Расправив плечи, Сергей скромно кивнул.
– Некоторым образом, да. Наслышан о красоте гатчинских мест и выбрался к вам на этюды. Буду рисовать парки, здания, людей… Хотите, вас нарисую?
Последние слова вырвались как-то сами собой, и Сергей невольно покраснел, однако девушка лишь улыбнулась.
– Спасибо, конечно, только что во мне интересного? Вы лучше бабушку нарисуйте. Ей уже пятьдесят два года, а ее ни разу никто не рисовал, – добавила она, доверительно понизив голос.
Сергей подумал, что замена неравноценная, и если Авдотья Семеновна прожила без собственного портрета полвека, то прекрасно обойдется без него и впредь. Однако вынужден был пообещать, что нарисует. С этой девушкой хотелось соглашаться во всем.
Настенька удалилась, оставив Белозерову полный разброд в мыслях. Дедуктировать совершенно расхотелось. Однако, возвращаясь к делу, надо было встретиться с Болотиным и обсудить версию об отравлениях.
Накануне, обедая с подполковником, они договорились о способе связи.

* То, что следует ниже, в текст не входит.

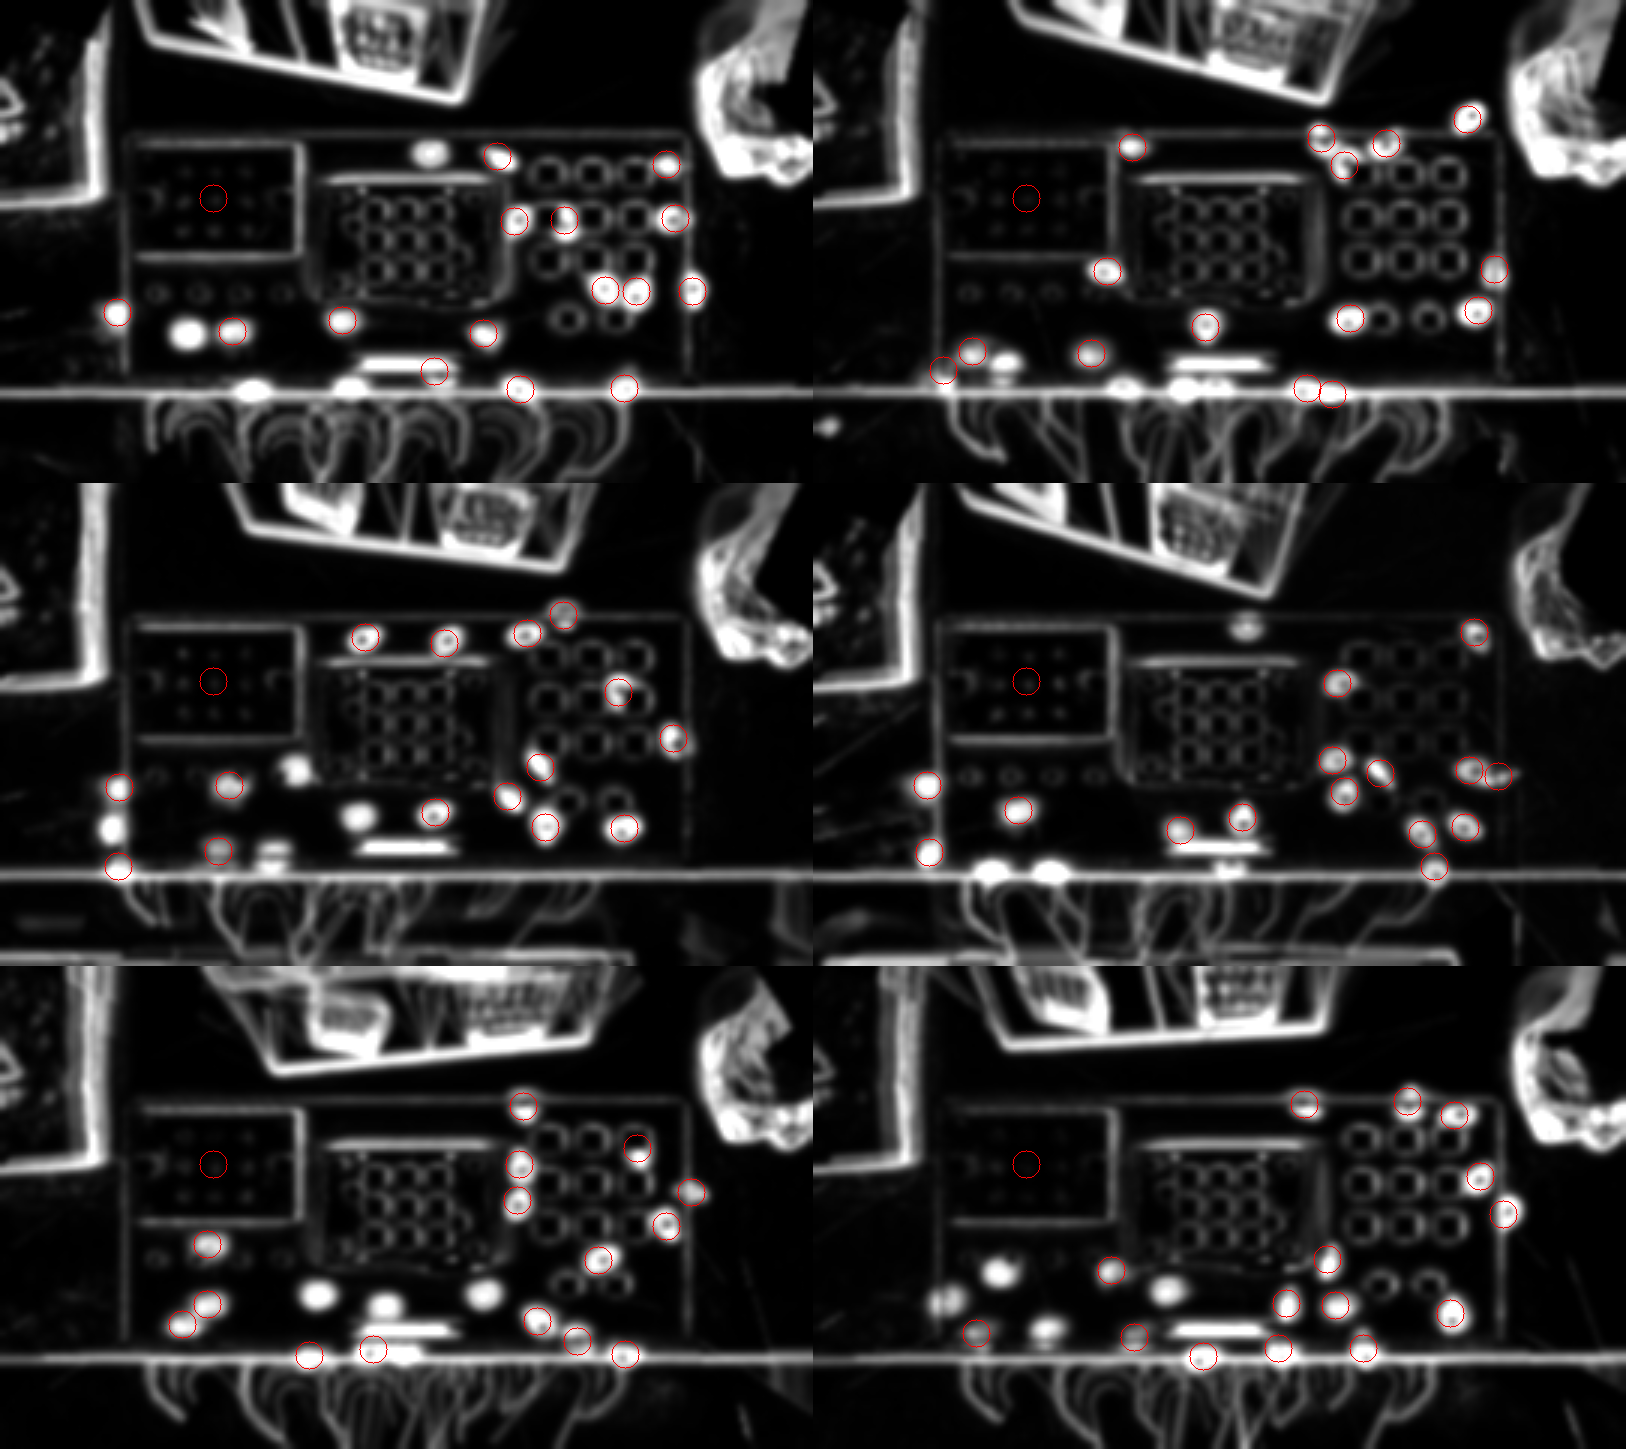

Проще всего, конечно, было бы дойти до почтового отделения и телефонировать во дворец. Однако на весь город насчитывалось едва ли три десятка номеров, так что факт разговора заезжего художника с помощником дворцового коменданта неминуемо стал бы известным и мог вызвать к Сергею досужий интерес. Поэтому Болотин предложил иной способ. На Бомбардирской улице держал табачную лавку отставной унтер Гриценко, которому подполковник доверял. Одинокий отставник частенько навещал товарищей по службе, и в караульные помещения по старой памяти его беспрепятственно пускали. Таким образом, передать Болотину от Сергея записку или что-нибудь на словах через Гриценко было нетрудно. Для экстренной же связи, если вдруг понадобится, договорились использовать телеграммы с любым нейтральным содержанием, благо почта в Гатчине работала исправно.
Гриценко оказался пожилым кряжистым малороссом с вислыми усами и крупным носом в красных прожилках, указывающих на пристрастие бывшего унтера к горячительным напиткам. В лавке было безлюдно. Представившись, Сергей спросил папиросы «Дюшес» и передал для Болотина записку с просьбой завтра вместе пообедать в трактире Варгина. Сегодняшний день он решил посвятить знакомству с городом и живописи.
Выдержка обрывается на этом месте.